Introducing the current computer security norms into biology without adjustment for the different circumstances means we, very likely, all die. I think you’re assuming that those norms are the only option to improve the situation, though, which is why you’d take them over nothing? But instead there are other ways we can make good progress on biosecurity. I think Delay, Detect, Defend (disclosure: I work for Kevin) is a good intro.
That sounds like the equivalent of shutting down all computing because you’re concerned about AI safety? Shutting down some areas, however, is something I think ranges from “clearly right” to “clearly wrong” depending on the risk/reward of the area. Stop researching how to predict whether a pathogen would be pandemic-class? Stop researching pest resistant food crops?
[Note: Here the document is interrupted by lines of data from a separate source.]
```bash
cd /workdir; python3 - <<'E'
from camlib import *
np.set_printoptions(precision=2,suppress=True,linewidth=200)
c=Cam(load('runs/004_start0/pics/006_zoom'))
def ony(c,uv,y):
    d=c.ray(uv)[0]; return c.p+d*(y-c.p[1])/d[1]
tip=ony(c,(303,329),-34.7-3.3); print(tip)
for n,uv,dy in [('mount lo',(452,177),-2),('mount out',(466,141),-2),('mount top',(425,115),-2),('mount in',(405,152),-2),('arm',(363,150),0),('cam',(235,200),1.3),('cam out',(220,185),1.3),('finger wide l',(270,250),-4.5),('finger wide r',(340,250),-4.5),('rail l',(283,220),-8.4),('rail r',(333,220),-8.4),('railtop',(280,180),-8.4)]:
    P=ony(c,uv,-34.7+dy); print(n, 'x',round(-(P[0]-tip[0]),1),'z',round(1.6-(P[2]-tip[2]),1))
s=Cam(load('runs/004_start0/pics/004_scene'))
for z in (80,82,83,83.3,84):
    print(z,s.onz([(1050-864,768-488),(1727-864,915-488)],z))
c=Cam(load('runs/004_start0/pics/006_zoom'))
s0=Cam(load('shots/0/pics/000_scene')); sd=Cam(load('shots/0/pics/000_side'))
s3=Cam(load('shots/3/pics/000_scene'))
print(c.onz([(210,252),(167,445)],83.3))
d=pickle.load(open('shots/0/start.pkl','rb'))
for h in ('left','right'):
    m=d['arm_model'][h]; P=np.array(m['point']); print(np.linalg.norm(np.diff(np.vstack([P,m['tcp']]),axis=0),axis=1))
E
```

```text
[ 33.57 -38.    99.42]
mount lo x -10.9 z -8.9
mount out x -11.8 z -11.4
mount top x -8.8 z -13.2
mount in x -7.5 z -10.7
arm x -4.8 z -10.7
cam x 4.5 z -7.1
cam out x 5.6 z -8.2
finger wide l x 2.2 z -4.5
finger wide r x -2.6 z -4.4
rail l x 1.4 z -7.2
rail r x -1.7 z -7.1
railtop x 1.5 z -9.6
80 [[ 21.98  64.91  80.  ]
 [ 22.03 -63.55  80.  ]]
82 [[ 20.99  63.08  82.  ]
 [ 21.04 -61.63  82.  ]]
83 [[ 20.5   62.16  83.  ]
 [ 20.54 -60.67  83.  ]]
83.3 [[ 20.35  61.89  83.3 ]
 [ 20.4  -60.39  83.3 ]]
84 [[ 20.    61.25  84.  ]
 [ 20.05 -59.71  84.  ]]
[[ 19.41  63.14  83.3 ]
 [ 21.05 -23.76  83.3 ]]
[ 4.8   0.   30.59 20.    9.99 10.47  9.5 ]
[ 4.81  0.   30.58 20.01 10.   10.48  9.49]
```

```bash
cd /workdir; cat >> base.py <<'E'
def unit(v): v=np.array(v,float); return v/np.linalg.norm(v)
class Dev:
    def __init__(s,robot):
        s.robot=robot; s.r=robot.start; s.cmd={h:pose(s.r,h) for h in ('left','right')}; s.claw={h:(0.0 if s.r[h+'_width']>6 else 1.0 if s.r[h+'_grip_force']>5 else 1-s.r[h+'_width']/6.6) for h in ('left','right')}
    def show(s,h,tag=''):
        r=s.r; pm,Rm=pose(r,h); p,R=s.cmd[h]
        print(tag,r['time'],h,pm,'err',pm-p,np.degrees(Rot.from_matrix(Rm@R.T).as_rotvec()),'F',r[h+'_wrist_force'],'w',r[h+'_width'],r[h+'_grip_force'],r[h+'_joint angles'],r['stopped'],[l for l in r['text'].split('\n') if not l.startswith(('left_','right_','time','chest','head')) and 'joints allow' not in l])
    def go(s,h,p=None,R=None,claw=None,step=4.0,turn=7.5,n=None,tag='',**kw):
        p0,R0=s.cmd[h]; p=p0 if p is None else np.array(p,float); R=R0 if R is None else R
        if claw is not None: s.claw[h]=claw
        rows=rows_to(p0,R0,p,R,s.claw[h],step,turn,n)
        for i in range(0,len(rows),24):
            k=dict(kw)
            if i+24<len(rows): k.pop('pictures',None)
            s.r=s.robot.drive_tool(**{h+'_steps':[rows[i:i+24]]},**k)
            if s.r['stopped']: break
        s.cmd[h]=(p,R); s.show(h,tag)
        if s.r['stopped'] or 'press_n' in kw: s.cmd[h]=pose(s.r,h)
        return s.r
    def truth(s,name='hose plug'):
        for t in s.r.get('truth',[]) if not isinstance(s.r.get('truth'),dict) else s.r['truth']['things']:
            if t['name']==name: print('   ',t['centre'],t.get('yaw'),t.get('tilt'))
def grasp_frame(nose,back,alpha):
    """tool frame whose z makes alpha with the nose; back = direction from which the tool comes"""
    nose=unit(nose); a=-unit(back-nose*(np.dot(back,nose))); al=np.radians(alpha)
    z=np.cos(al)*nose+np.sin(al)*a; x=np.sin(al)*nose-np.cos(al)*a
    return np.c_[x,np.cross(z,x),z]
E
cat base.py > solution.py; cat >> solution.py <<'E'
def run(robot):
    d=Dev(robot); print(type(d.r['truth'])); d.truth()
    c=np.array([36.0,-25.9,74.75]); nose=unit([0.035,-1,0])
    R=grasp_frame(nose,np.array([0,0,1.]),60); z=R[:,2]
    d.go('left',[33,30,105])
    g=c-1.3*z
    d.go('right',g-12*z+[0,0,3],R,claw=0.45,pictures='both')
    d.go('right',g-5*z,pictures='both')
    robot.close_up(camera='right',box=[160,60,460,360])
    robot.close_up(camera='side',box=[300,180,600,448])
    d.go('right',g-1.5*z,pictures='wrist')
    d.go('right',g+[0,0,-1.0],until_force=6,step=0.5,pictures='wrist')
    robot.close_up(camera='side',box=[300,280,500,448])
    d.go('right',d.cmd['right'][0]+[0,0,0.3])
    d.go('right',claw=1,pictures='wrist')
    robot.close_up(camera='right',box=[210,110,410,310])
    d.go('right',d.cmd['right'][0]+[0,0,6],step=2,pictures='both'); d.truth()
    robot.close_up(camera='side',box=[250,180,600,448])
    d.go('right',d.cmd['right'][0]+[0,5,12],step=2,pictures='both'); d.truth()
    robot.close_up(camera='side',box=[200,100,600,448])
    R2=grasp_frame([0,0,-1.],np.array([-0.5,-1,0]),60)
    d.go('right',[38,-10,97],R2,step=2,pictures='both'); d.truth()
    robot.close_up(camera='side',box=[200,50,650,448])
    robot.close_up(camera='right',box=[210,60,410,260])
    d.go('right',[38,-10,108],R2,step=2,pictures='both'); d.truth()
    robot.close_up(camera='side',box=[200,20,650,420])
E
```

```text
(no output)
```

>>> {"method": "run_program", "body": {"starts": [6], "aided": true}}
If the only choices were shutting it all down and doing nothing then I would lean towards the former, but not only aren’t those the choices, “shut it all down everywhere” would be (mostly rightly!) an incredibly unpopular approach we wouldn’t be able to make progress on.
Only because of the issue of a mere catastrophe potentially leading us never to grow back our population. If you discount this effect, we’re not even sure if it’s possible at all for a biological infection to kill us all, and even if it is, I expect it to require way more implementation effort than people think.
I feel like this is either misinformation or very close to it.
https://www.lesswrong.com/posts/8NPFtzPhkeYZXRoh3/perpetually-declining-population
Here is a now-public example of how a biological infection could kill us all: Biological Risk from the Mirror World.
Flagging that I think this is false, but probably can’t get into why.